La Arena Monterrey se convirtió en una auténtica cantina musical cuando Virlán García tomó el escenario para regalar una noche cargada de corridos, amor, desamor y un ambiente que se sintió desde el primer acorde.

Y es que el arranque no pudo ser más contundente: con “Mi Entorno”, Virlán logró una conexión inmediata con el público regio, que desde ese momento se entregó por completo a la velada.

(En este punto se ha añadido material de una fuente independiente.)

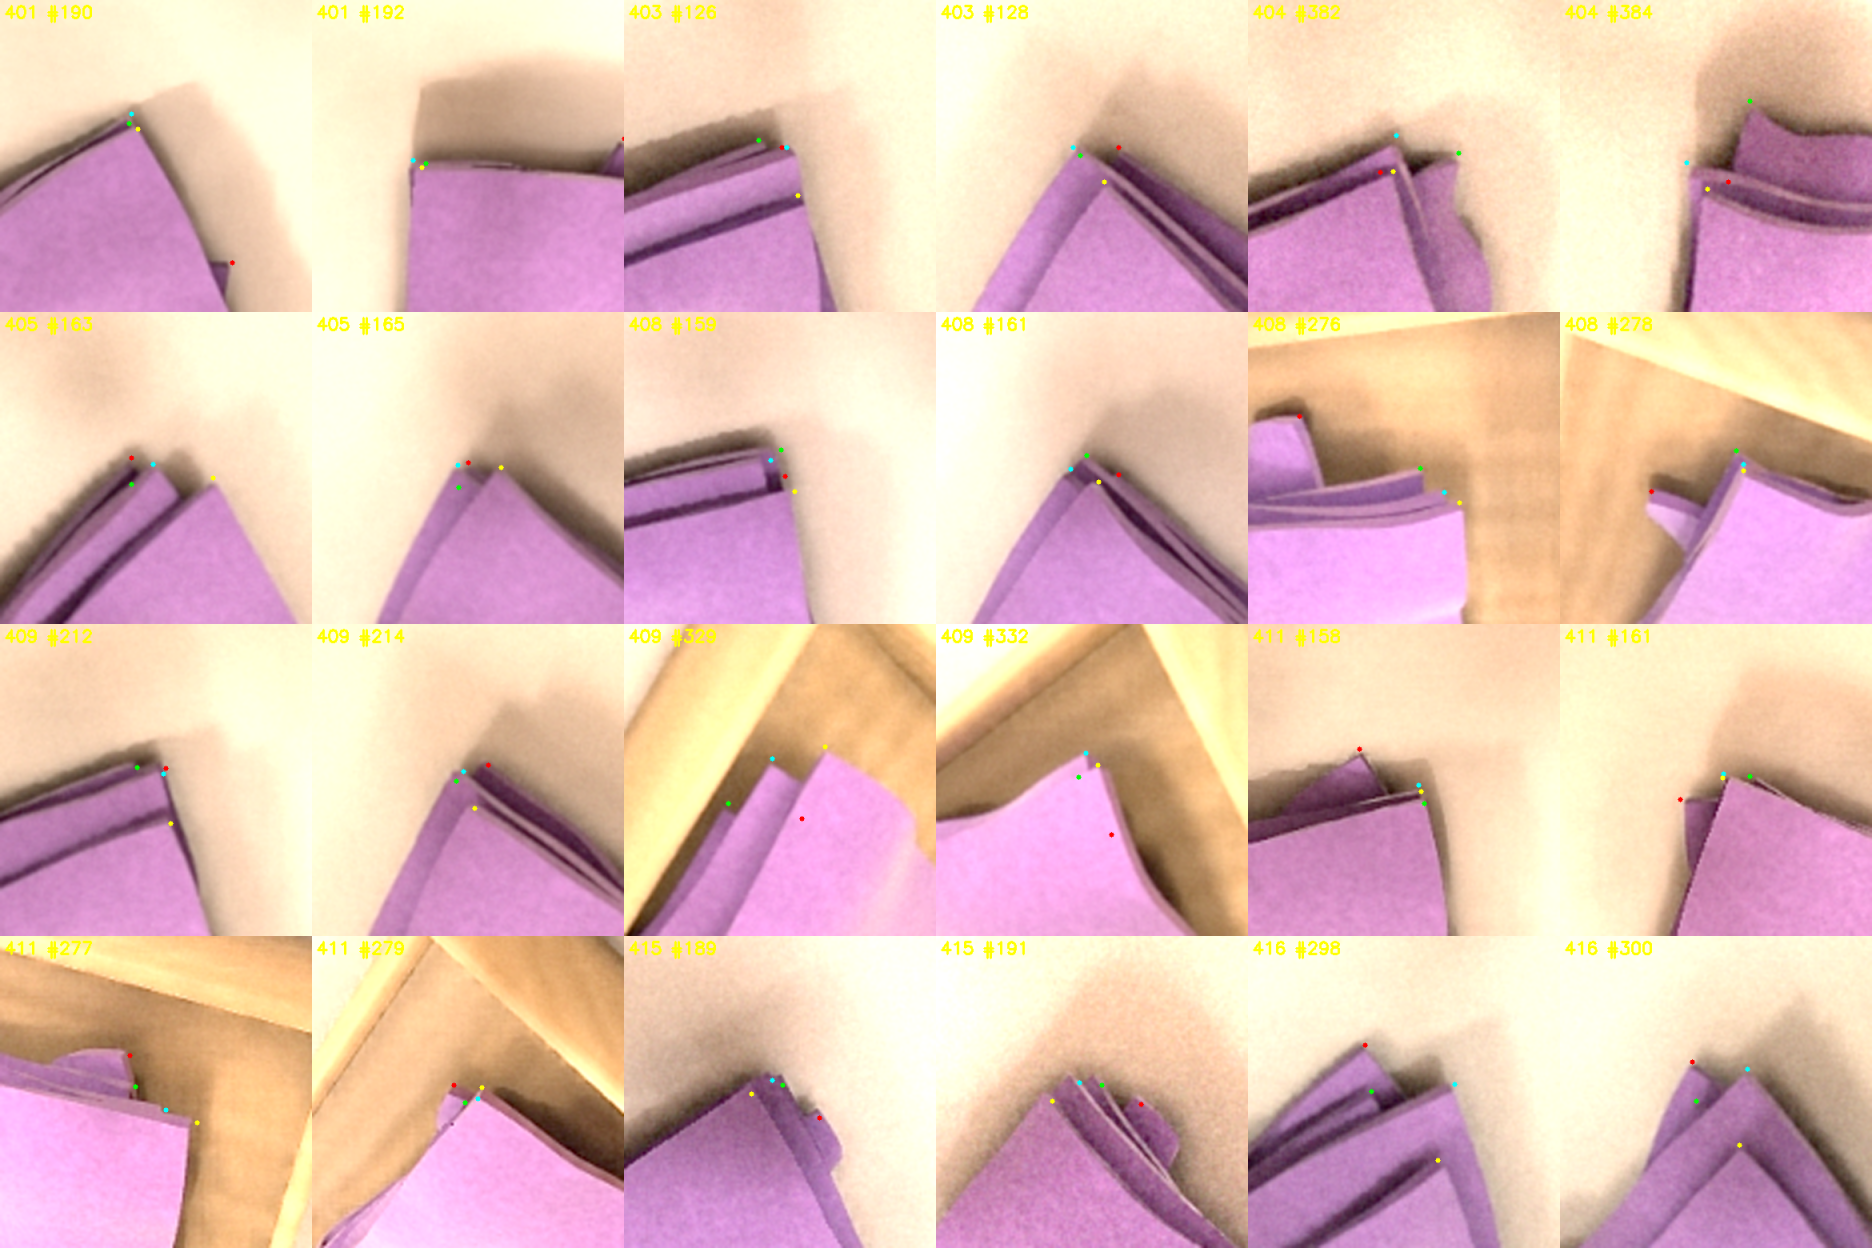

Los primeros minutos del concierto fueron un recorrido por algunos de sus temas más coreados como “Tan Bonita que se Mira”, “La Picaré” y “Mi Vida Eres Tú”, encendiendo a los asistentes que no dejaron de cantar ni un solo verso.

Pero la noche tenía sorpresas preparadas.

La primera llegó con la aparición de Israel Morales, quien aprovechó el momento para interpretar esos temas que lo han colocado en tendencia, mientras Virlán realizaba un cambio de vestuario, manteniendo así la energía del show en todo momento.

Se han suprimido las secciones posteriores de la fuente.